My flask gives me extra fortification for the quiet. The stillness. It’s a backdrop for thousands of shifty things I never can quite make out. But, they’re out there. Just beyond the line of trees and scrub. Over the lip of the next hill. Or the next.

I thrash through a thicket. Climb over some rocks. Next thing I know, I’m falling. Through a hole in the earth. A tipsy speed demon in the dark.

I grab at flimsy roots and chaw on hands full of dirt. With a quick look at the fleeting pinhole of light, I vow not to drink so much next time, if only the Almighty will give me a next time. Jagged rocks scrape the skin off my knuckles and tear at my work clothes.

The earth is eating me alive. I wonder if all the alcohol I consumed will give it heartburn, make it burp.

That’s what I think right before I land hard on my rear end. Water trickles from the end of my nose, and when I look up, I see I’ve only fallen about twenty feet. All that drunken melodrama, for twenty measly feet into a well or some such.

Only, when I look around me, I’m in more of a cavern or some such. The rock floor is slick with sweat, and the faint light from above twinkles on the walls and ceiling, constellations underground. Cool air blows in my face from one direction or another.

Some old man once told me this land was like a buried sponge. Crannies and crevices, cracks and canyons that twist and bore on forever.

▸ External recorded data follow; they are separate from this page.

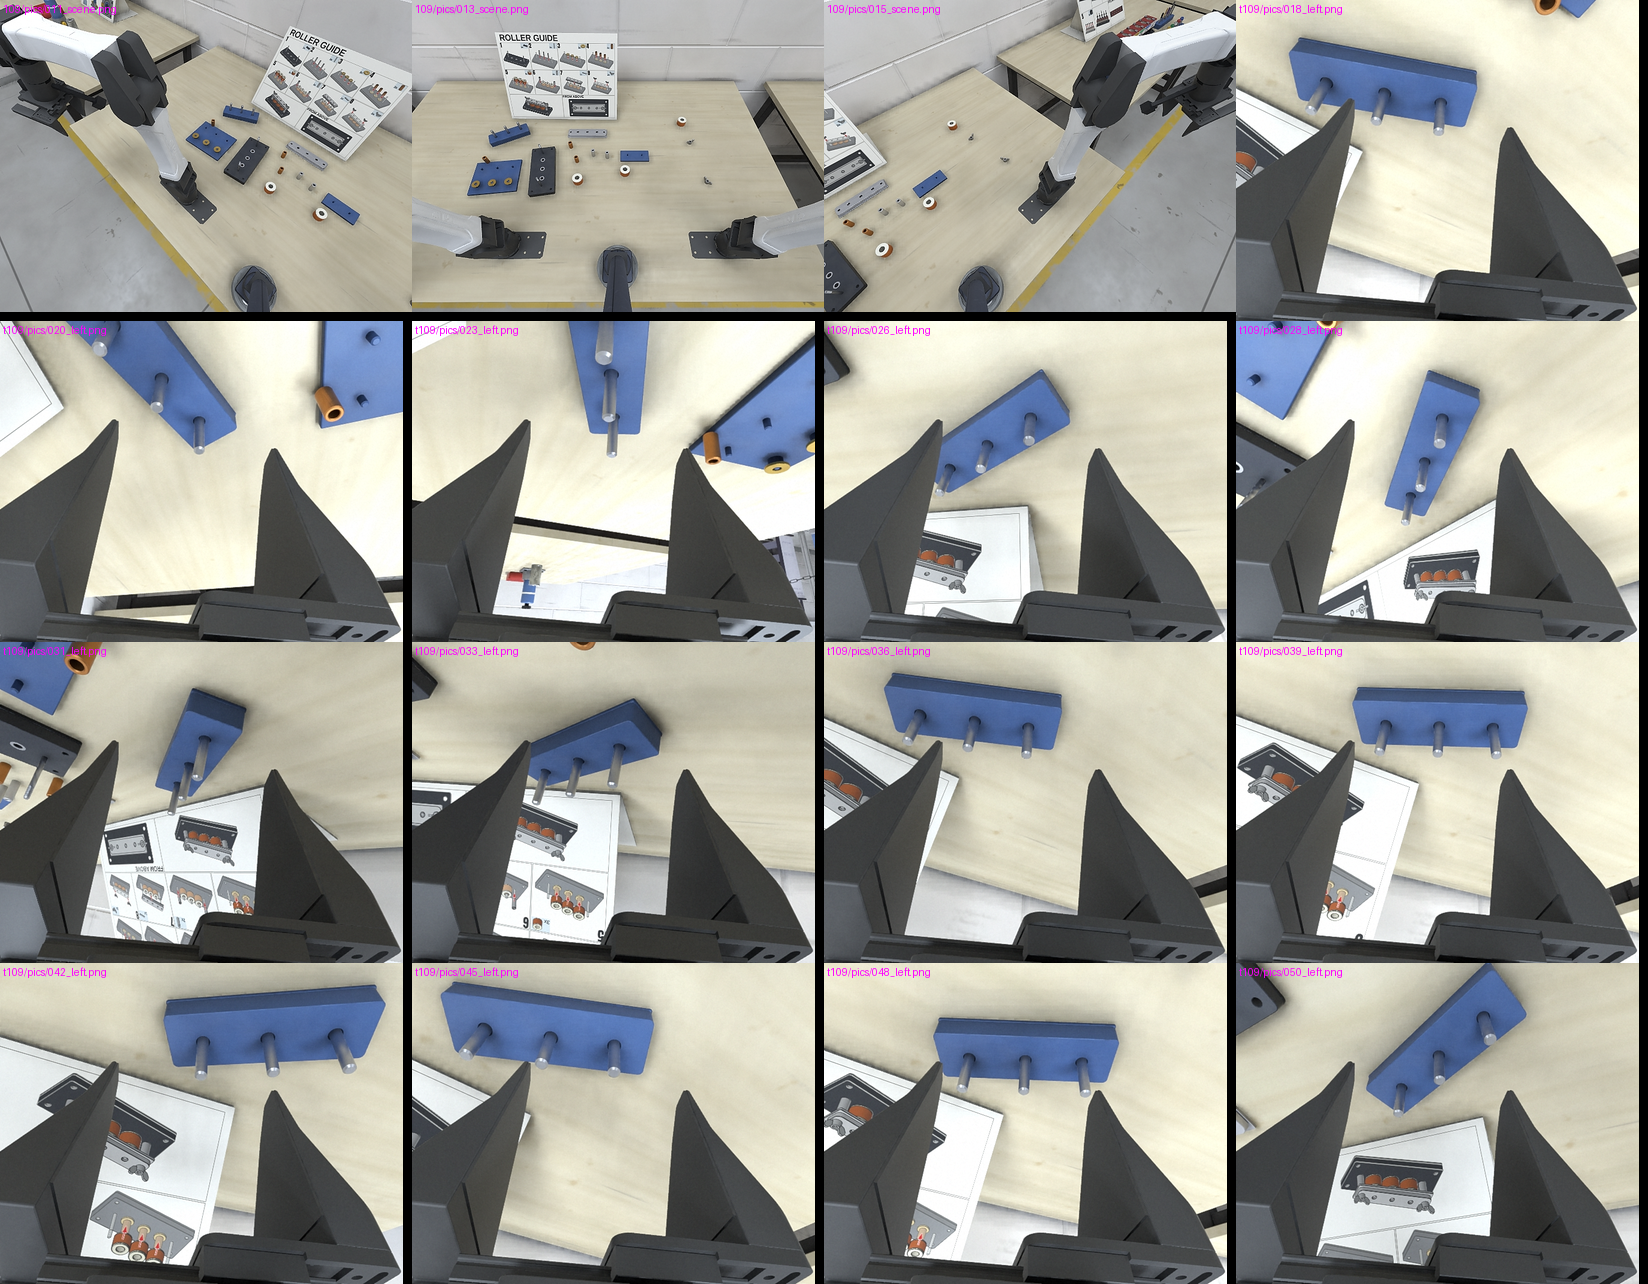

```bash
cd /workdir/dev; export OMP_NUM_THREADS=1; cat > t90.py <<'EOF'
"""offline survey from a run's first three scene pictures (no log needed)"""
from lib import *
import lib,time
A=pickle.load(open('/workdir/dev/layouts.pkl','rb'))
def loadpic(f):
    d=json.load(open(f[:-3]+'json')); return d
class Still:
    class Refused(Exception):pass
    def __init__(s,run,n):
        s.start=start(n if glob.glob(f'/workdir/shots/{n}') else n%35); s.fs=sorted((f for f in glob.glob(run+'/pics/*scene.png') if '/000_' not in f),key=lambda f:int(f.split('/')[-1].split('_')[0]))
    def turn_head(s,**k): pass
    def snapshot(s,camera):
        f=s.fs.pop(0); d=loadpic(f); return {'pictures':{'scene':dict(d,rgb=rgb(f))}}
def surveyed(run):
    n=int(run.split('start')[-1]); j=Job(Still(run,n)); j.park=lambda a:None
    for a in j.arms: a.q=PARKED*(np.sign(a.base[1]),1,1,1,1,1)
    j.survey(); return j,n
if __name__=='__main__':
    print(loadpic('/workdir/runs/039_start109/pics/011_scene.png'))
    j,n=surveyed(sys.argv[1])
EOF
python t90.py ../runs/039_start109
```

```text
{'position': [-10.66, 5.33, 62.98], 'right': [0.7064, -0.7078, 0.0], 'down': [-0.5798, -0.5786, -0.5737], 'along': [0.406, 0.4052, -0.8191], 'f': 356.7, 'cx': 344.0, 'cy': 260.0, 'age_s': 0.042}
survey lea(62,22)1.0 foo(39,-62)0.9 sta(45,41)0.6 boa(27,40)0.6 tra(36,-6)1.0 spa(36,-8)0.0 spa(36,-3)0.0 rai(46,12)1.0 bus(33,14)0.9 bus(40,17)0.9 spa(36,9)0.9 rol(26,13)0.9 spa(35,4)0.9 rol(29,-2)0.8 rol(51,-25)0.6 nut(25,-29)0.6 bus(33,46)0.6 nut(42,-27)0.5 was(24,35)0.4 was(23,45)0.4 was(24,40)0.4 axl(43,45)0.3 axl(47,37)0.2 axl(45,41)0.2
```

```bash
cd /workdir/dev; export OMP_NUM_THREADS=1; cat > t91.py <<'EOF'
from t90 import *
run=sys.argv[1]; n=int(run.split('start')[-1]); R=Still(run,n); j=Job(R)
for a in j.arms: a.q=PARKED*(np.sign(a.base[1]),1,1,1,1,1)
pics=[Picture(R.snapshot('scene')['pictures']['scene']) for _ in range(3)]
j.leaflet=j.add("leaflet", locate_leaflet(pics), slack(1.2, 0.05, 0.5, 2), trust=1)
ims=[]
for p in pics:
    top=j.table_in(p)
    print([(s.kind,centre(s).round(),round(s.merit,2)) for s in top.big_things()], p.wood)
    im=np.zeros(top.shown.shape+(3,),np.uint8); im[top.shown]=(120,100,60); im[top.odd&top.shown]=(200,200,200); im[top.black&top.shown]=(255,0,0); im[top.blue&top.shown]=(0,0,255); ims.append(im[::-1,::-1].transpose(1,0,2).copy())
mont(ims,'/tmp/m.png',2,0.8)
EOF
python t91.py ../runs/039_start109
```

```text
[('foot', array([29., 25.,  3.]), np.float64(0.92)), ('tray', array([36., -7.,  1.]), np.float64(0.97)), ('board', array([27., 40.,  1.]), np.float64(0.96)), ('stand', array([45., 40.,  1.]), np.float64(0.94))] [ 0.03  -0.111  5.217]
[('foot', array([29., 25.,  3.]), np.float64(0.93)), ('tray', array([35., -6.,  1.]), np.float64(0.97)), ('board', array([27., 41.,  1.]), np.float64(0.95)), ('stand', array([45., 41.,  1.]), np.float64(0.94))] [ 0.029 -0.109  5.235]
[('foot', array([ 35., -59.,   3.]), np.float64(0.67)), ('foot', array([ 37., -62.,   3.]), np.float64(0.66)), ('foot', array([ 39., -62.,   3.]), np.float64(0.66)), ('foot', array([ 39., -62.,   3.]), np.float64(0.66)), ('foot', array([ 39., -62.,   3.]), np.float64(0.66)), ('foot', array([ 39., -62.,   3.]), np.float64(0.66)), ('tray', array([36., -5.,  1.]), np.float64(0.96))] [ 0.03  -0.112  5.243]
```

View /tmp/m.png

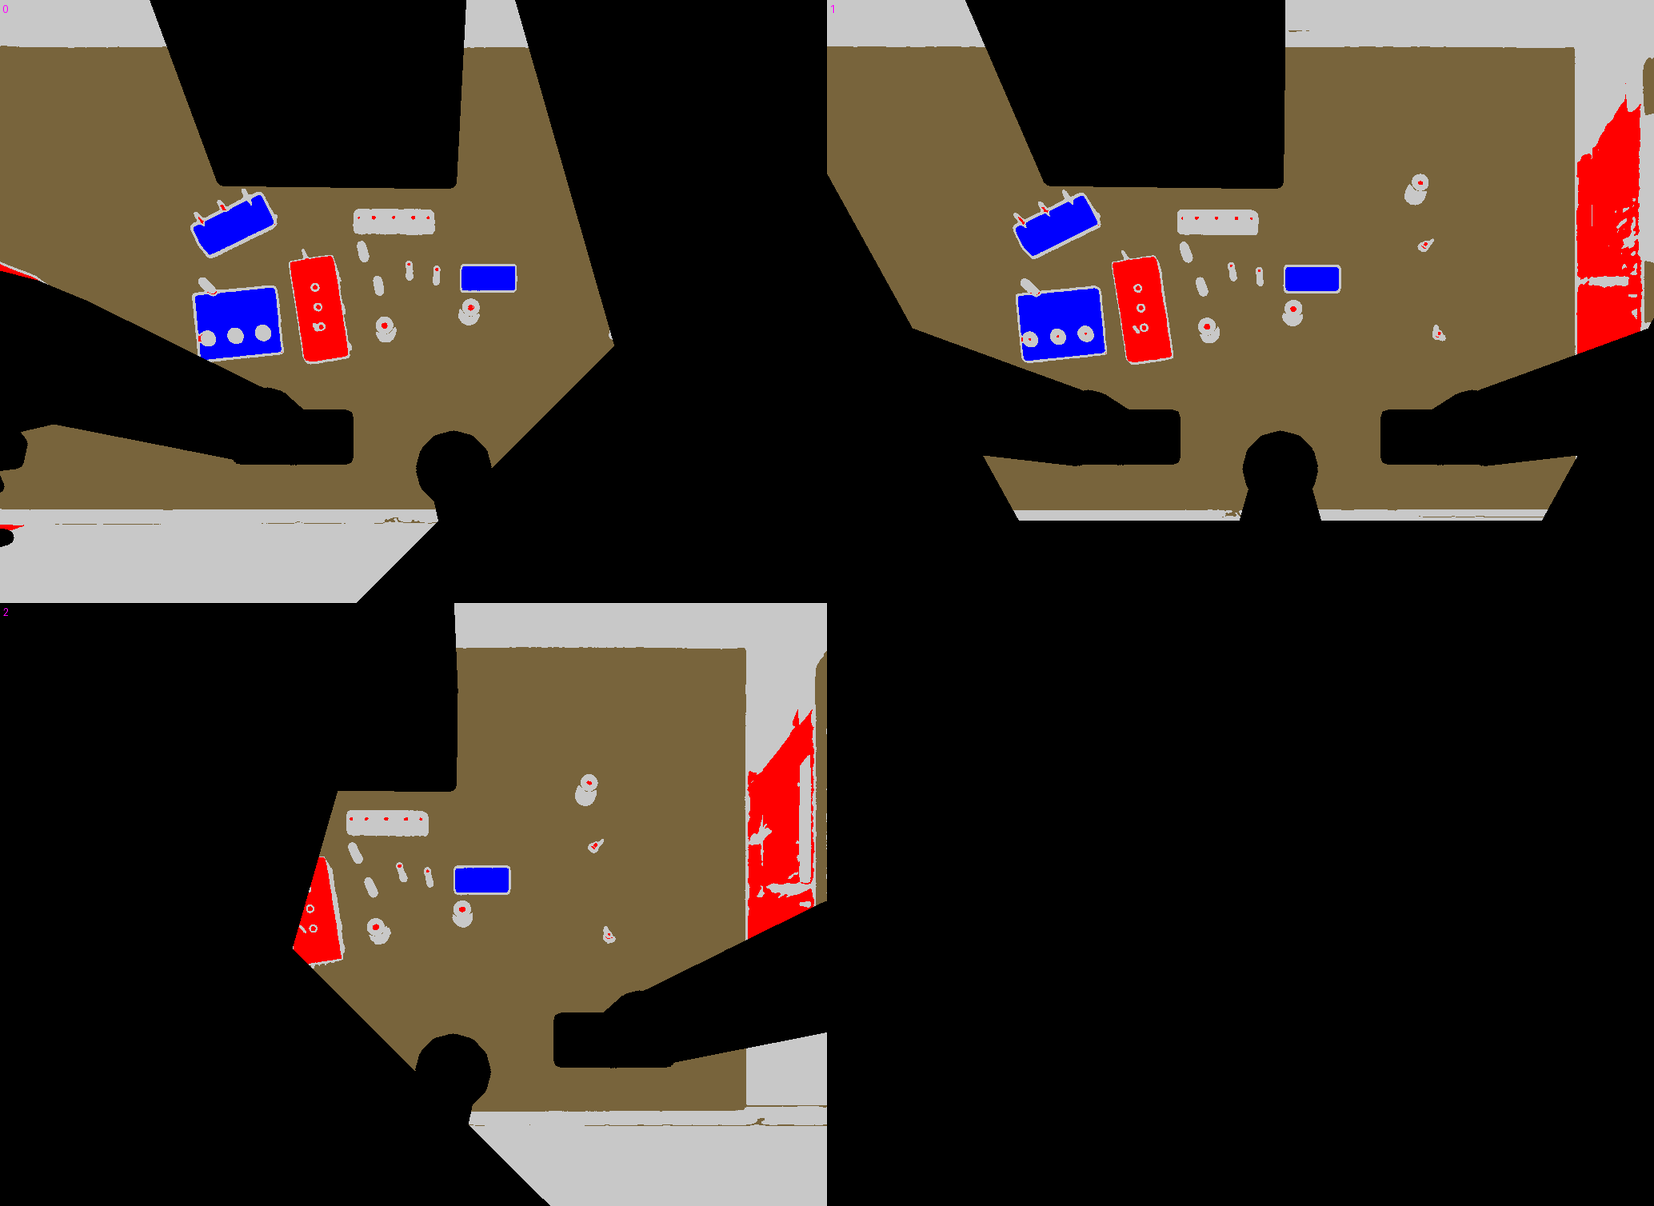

I always thought he sampled too much of his own fire water, but as I crumpled my hat and set it alight with a dose of my own moonshine, I knew better. Behind the shadows that danced on the walls and licked the white button roof, I saw it again: that knowing look behind the whites of his eyes. He saw this place, right before he went to hell.

Or wherever he ended up.

A fiction series to explore a place. Who knows where I will go, but it will NOT be Wonderland.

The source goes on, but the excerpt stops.